Pero Samour no fue solo una decisión políticamente correcta. Al acercarse a su planteamiento, su formación y su militancia filosófica, ya era accesible la razón principal por la que fue elegido. Él coincide −o Funes coincide con él, tampoco estamos seguros− con un concepto que esta presidencia encuentra más adecuado para sus ambiciones. A mi juicio, es una feliz coincidencia que Samour sea apóstol de la “Voluntad de Liberación”, como se titula su tesis de doctorado, una tesis sobre la vida y filosofía de Ignacio Ellacuría, en la que se enfatiza el poder transformador de la realidad que tiene la filosofía cuando se compromete con la historia en función de la liberación.
En la práctica, este planteamiento filosófico-conceptual tiene una clara aplicación política para un primer gobierno que se anunció de izquierda. Porque es la política la que cumple con la labor de la historización, ese proceso social, económico y cultural que produce nuevos sentidos que reubican a los sujetos respecto a su momento histórico o, como decía Ellacuría, los pone “a la altura de su tiempo”. Es decir, si se aborda un gobierno que pretende el cambio, esta es una vía seductora, poco probada, pero inspiradora, y sobre todo, parte fundamental del ideario de la izquierda académica local, que es en la que Funes se apoya para afianzar este giro.
Mauricio Funes debe tener su propia idea de cambio, y tiene claro que si pretende que su gobierno sea germen de ese cambio en particular, necesita un planteamiento político-cultural transversal que responda a su idea y a su modo de implementarlo. Samour declaró a El Faro: '[El presidente] me ha contado lo que espera de la cultura, sobre el papel que la cultura debe tener en el cambio del país, en la transformación de la sociedad. Él quiere que la cultura juegue un papel importante, que no solo sea importante lo político y lo económico. Podríamos llamarlo una cultura del cambio, no de cualquier cambio, sino para una sociedad más democrática, más incluyente, más justa.' Ante lo que se manifestó presto: 'Si a mí el presidente me dice que quiere una política cultural en función de un proyecto de una sociedad más democrática, incluyente y más justa, yo no le veo problema a seguir esa línea para elaborar políticas culturales de Estado.'
Es importante hacer notar que tras los adjetivos 'democrática, incluyente y justa' hay un discurso y una circunstancia.

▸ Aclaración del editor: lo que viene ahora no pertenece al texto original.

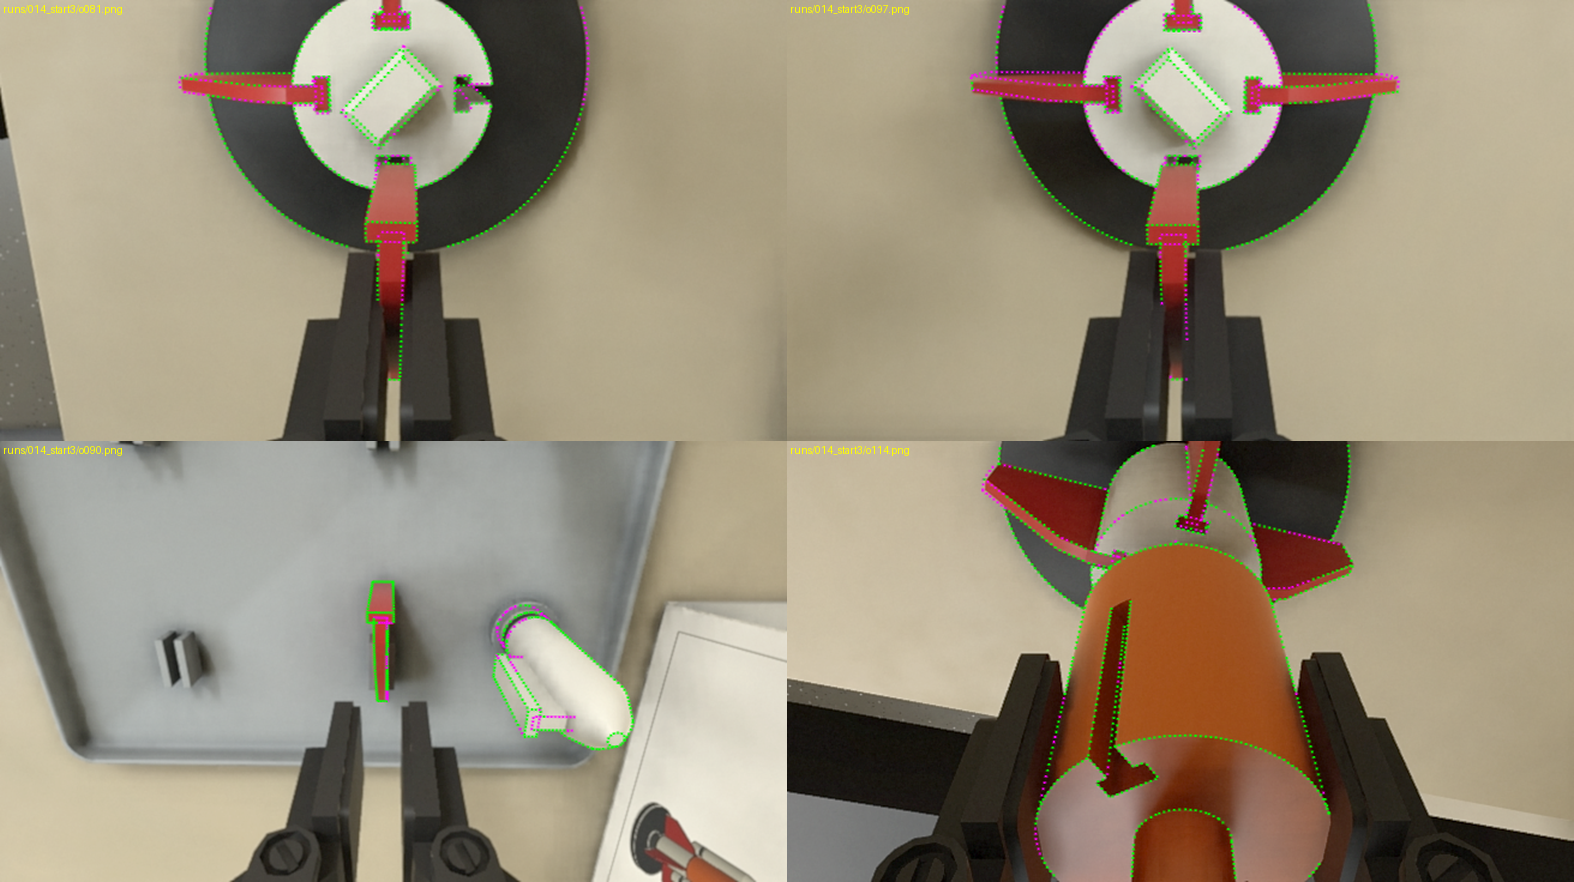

En sí mismos, estos adjetivos son incuestionables como aspiración de un gobierno, por eso no faltan en la retórica actual, pero el significado preciso en cada gobernante es ya una cuestión particular. Lo que parece también incuestionable es que Funes quiere una gestión de la cultura en alineación perfecta con sus ideas y su modus operandi, y no admitirá disenso. Esto no es nada raro en un gobernante y va siendo cada vez menos raro en este gobernante. Si esto es malo o bueno no está del todo claro, quizá solo dependa de los resultados, y esos no serán a corto plazo.
Si estas elucubraciones tienen algo de verdad, lo raro quizá sea que un gobernante salvadoreño le dé a la cultura una importancia estratégica como parece que Funes lo está haciendo, al menos en teoría, porque aún no sabemos de presupuestos ni de fuerza institucional. No sabemos si esta ponderación a la relevancia de la cultura se la ha dado desde antes −aunque no parecía−, o es un descubrimiento reciente. Tampoco sabemos qué resultado dará su enfoque sumado al enfoque de Samour y al de sus funcionarios. Hay indicios ya de cuáles serán las áreas de acción que privilegiará la Secretaría de Cultura y los alcances que se plantea la política cultural; sin embargo, hace falta mucho por preguntar. Se previene que necesitará de encontrar la sintonía adecuada con todas las instancias del gabinete para que el factor cultural sea tomado con la seriedad que amerita.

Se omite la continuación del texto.